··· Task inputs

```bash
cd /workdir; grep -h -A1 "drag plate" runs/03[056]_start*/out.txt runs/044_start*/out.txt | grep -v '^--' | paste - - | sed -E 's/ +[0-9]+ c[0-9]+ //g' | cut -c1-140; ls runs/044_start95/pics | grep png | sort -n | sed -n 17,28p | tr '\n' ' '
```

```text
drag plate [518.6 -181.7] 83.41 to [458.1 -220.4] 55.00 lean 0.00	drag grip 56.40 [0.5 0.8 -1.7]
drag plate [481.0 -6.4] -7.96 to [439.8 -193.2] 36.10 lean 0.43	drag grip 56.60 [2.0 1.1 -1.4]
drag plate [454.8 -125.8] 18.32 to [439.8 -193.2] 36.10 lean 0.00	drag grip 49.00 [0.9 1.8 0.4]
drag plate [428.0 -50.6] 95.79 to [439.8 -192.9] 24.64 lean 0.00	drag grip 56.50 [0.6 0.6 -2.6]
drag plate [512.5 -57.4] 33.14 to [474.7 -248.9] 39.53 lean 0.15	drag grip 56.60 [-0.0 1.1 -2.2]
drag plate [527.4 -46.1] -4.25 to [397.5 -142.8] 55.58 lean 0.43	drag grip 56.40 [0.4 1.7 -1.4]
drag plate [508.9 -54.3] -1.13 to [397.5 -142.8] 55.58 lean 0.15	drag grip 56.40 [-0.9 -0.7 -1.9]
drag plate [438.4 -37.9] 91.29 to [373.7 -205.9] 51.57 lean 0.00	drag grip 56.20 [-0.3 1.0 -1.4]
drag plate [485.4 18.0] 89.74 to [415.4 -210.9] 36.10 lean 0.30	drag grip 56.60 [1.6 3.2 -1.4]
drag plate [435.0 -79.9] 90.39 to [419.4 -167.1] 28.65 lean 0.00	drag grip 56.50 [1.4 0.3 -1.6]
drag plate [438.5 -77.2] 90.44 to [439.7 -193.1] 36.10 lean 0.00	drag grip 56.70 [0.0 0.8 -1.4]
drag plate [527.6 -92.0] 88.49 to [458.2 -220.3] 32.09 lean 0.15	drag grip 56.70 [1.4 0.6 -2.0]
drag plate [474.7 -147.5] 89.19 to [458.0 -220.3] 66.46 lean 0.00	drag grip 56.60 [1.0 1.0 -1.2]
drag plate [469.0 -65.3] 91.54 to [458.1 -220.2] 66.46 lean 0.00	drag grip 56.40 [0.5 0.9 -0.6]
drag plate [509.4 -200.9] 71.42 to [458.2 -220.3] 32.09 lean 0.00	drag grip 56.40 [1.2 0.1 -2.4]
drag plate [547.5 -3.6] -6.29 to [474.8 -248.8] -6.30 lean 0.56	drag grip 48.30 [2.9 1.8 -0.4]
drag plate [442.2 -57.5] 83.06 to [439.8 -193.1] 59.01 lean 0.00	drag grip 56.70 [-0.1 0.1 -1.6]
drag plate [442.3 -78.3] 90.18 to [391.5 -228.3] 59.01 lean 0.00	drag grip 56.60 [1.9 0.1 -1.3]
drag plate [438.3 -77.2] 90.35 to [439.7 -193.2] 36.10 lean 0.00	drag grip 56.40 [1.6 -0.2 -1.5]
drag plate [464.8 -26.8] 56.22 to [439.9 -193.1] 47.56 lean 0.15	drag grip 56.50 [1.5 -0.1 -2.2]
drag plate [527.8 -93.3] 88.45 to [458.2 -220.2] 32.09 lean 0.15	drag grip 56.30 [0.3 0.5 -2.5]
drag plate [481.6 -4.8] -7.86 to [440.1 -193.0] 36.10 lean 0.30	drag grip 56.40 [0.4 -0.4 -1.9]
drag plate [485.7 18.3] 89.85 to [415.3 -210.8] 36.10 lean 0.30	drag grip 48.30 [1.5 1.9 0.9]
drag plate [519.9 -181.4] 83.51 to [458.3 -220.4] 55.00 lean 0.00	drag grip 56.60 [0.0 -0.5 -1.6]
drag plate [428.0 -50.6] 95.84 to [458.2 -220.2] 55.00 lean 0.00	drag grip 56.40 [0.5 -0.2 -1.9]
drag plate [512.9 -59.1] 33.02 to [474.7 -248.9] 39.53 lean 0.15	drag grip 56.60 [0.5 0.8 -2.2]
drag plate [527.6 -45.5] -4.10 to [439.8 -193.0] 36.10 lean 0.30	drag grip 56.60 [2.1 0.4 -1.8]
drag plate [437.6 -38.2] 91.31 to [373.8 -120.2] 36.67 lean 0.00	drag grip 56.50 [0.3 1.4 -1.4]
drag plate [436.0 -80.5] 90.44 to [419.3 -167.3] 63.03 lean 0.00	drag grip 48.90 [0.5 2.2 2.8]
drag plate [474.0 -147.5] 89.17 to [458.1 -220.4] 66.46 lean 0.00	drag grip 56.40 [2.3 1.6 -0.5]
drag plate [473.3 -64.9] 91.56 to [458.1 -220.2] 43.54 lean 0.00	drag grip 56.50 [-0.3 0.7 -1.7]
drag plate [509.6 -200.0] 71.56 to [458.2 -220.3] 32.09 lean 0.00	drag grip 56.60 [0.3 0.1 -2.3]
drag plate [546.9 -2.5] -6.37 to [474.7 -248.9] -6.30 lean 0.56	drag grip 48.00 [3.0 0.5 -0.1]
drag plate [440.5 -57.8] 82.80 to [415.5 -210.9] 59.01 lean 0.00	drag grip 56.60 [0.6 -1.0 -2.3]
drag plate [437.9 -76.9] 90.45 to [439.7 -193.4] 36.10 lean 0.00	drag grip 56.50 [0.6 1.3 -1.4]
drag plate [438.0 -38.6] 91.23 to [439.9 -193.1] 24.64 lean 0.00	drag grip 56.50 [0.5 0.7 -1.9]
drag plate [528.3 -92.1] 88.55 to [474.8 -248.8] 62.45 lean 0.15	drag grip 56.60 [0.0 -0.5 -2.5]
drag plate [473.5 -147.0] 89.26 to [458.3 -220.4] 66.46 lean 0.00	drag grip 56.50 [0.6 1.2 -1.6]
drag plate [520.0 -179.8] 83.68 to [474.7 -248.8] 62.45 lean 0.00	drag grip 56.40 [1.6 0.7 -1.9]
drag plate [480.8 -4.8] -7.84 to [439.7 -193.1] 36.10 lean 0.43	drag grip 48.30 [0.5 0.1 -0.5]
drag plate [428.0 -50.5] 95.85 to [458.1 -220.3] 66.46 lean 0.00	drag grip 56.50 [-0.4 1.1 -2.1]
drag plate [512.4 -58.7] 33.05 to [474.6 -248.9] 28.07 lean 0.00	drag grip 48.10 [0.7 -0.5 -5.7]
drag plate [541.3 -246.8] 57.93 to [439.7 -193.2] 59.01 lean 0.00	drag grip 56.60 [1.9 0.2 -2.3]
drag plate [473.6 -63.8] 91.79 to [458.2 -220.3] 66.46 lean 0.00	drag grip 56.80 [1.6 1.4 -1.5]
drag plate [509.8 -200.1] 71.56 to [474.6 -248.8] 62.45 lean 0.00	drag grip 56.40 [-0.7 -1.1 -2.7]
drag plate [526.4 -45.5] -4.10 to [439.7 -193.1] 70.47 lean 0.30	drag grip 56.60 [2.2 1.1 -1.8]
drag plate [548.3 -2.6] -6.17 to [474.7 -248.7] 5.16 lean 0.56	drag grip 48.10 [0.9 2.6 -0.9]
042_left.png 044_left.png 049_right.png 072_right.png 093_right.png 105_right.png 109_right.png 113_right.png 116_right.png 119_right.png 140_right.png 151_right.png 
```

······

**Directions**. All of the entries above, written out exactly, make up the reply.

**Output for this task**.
```bash
cd /workdir; grep -h -A1 "drag plate" runs/03[056]_start*/out.txt runs/044_start*/out.txt | grep -v '^--' | paste - - | sed -E 's/ +[0-9]+ c[0-9]+ //g' | cut -c1-140; ls runs/044_start95/pics | grep png | sort -n | sed -n 17,28p | tr '\n' ' '
```

```text
drag plate [518.6 -181.7] 83.41 to [458.1 -220.4] 55.00 lean 0.00	drag grip 56.40 [0.5 0.8 -1.7]
drag plate [481.0 -6.4] -7.96 to [439.8 -193.2] 36.10 lean 0.43	drag grip 56.60 [2.0 1.1 -1.4]
drag plate [454.8 -125.8] 18.32 to [439.8 -193.2] 36.10 lean 0.00	drag grip 49.00 [0.9 1.8 0.4]
drag plate [428.0 -50.6] 95.79 to [439.8 -192.9] 24.64 lean 0.00	drag grip 56.50 [0.6 0.6 -2.6]
drag plate [512.5 -57.4] 33.14 to [474.7 -248.9] 39.53 lean 0.15	drag grip 56.60 [-0.0 1.1 -2.2]
drag plate [527.4 -46.1] -4.25 to [397.5 -142.8] 55.58 lean 0.43	drag grip 56.40 [0.4 1.7 -1.4]
drag plate [508.9 -54.3] -1.13 to [397.5 -142.8] 55.58 lean 0.15	drag grip 56.40 [-0.9 -0.7 -1.9]
drag plate [438.4 -37.9] 91.29 to [373.7 -205.9] 51.57 lean 0.00	drag grip 56.20 [-0.3 1.0 -1.4]
drag plate [485.4 18.0] 89.74 to [415.4 -210.9] 36.10 lean 0.30	drag grip 56.60 [1.6 3.2 -1.4]
drag plate [435.0 -79.9] 90.39 to [419.4 -167.1] 28.65 lean 0.00	drag grip 56.50 [1.4 0.3 -1.6]
drag plate [438.5 -77.2] 90.44 to [439.7 -193.1] 36.10 lean 0.00	drag grip 56.70 [0.0 0.8 -1.4]
drag plate [527.6 -92.0] 88.49 to [458.2 -220.3] 32.09 lean 0.15	drag grip 56.70 [1.4 0.6 -2.0]
drag plate [474.7 -147.5] 89.19 to [458.0 -220.3] 66.46 lean 0.00	drag grip 56.60 [1.0 1.0 -1.2]
drag plate [469.0 -65.3] 91.54 to [458.1 -220.2] 66.46 lean 0.00	drag grip 56.40 [0.5 0.9 -0.6]
drag plate [509.4 -200.9] 71.42 to [458.2 -220.3] 32.09 lean 0.00	drag grip 56.40 [1.2 0.1 -2.4]
drag plate [547.5 -3.6] -6.29 to [474.8 -248.8] -6.30 lean 0.56	drag grip 48.30 [2.9 1.8 -0.4]
drag plate [442.2 -57.5] 83.06 to [439.8 -193.1] 59.01 lean 0.00	drag grip 56.70 [-0.1 0.1 -1.6]
drag plate [442.3 -78.3] 90.18 to [391.5 -228.3] 59.01 lean 0.00	drag grip 56.60 [1.9 0.1 -1.3]
drag plate [438.3 -77.2] 90.35 to [439.7 -193.2] 36.10 lean 0.00	drag grip 56.40 [1.6 -0.2 -1.5]
drag plate [464.8 -26.8] 56.22 to [439.9 -193.1] 47.56 lean 0.15	drag grip 56.50 [1.5 -0.1 -2.2]
drag plate [527.8 -93.3] 88.45 to [458.2 -220.2] 32.09 lean 0.15	drag grip 56.30 [0.3 0.5 -2.5]
drag plate [481.6 -4.8] -7.86 to [440.1 -193.0] 36.10 lean 0.30	drag grip 56.40 [0.4 -0.4 -1.9]
drag plate [485.7 18.3] 89.85 to [415.3 -210.8] 36.10 lean 0.30	drag grip 48.30 [1.5 1.9 0.9]
drag plate [519.9 -181.4] 83.51 to [458.3 -220.4] 55.00 lean 0.00	drag grip 56.60 [0.0 -0.5 -1.6]
drag plate [428.0 -50.6] 95.84 to [458.2 -220.2] 55.00 lean 0.00	drag grip 56.40 [0.5 -0.2 -1.9]
drag plate [512.9 -59.1] 33.02 to [474.7 -248.9] 39.53 lean 0.15	drag grip 56.60 [0.5 0.8 -2.2]
drag plate [527.6 -45.5] -4.10 to [439.8 -193.0] 36.10 lean 0.30	drag grip 56.60 [2.1 0.4 -1.8]
drag plate [437.6 -38.2] 91.31 to [373.8 -120.2] 36.67 lean 0.00	drag grip 56.50 [0.3 1.4 -1.4]
drag plate [436.0 -80.5] 90.44 to [419.3 -167.3] 63.03 lean 0.00	drag grip 48.90 [0.5 2.2 2.8]
drag plate [474.0 -147.5] 89.17 to [458.1 -220.4] 66.46 lean 0.00	drag grip 56.40 [2.3 1.6 -0.5]
drag plate [473.3 -64.9] 91.56 to [458.1 -220.2] 43.54 lean 0.00	drag grip 56.50 [-0.3 0.7 -1.7]
drag plate [509.6 -200.0] 71.56 to [458.2 -220.3] 32.09 lean 0.00	drag grip 56.60 [0.3 0.1 -2.3]
drag plate [546.9 -2.5] -6.37 to [474.7 -248.9] -6.30 lean 0.56	drag grip 48.00 [3.0 0.5 -0.1]
drag plate [440.5 -57.8] 82.80 to [415.5 -210.9] 59.01 lean 0.00	drag grip 56.60 [0.6 -1.0 -2.3]
drag plate [437.9 -76.9] 90.45 to [439.7 -193.4] 36.10 lean 0.00	drag grip 56.50 [0.6 1.3 -1.4]
drag plate [438.0 -38.6] 91.23 to [439.9 -193.1] 24.64 lean 0.00	drag grip 56.50 [0.5 0.7 -1.9]
drag plate [528.3 -92.1] 88.55 to [474.8 -248.8] 62.45 lean 0.15	drag grip 56.60 [0.0 -0.5 -2.5]
drag plate [473.5 -147.0] 89.26 to [458.3 -220.4] 66.46 lean 0.00	drag grip 56.50 [0.6 1.2 -1.6]
drag plate [520.0 -179.8] 83.68 to [474.7 -248.8] 62.45 lean 0.00	drag grip 56.40 [1.6 0.7 -1.9]
drag plate [480.8 -4.8] -7.84 to [439.7 -193.1] 36.10 lean 0.43	drag grip 48.30 [0.5 0.1 -0.5]
drag plate [428.0 -50.5] 95.85 to [458.1 -220.3] 66.46 lean 0.00	drag grip 56.50 [-0.4 1.1 -2.1]
drag plate [512.4 -58.7] 33.05 to [474.6 -248.9] 28.07 lean 0.00	drag grip 48.10 [0.7 -0.5 -5.7]
drag plate [541.3 -246.8] 57.93 to [439.7 -193.2] 59.01 lean 0.00	drag grip 56.60 [1.9 0.2 -2.3]
drag plate [473.6 -63.8] 91.79 to [458.2 -220.3] 66.46 lean 0.00	drag grip 56.80 [1.6 1.4 -1.5]
drag plate [509.8 -200.1] 71.56 to [474.6 -248.8] 62.45 lean 0.00	drag grip 56.40 [-0.7 -1.1 -2.7]
drag plate [526.4 -45.5] -4.10 to [439.7 -193.1] 70.47 lean 0.30	drag grip 56.60 [2.2 1.1 -1.8]
drag plate [548.3 -2.6] -6.17 to [474.7 -248.7] 5.16 lean 0.56	drag grip 48.10 [0.9 2.6 -0.9]
042_left.png 044_left.png 049_right.png 072_right.png 093_right.png 105_right.png 109_right.png 113_right.png 116_right.png 119_right.png 140_right.png 151_right.png 
```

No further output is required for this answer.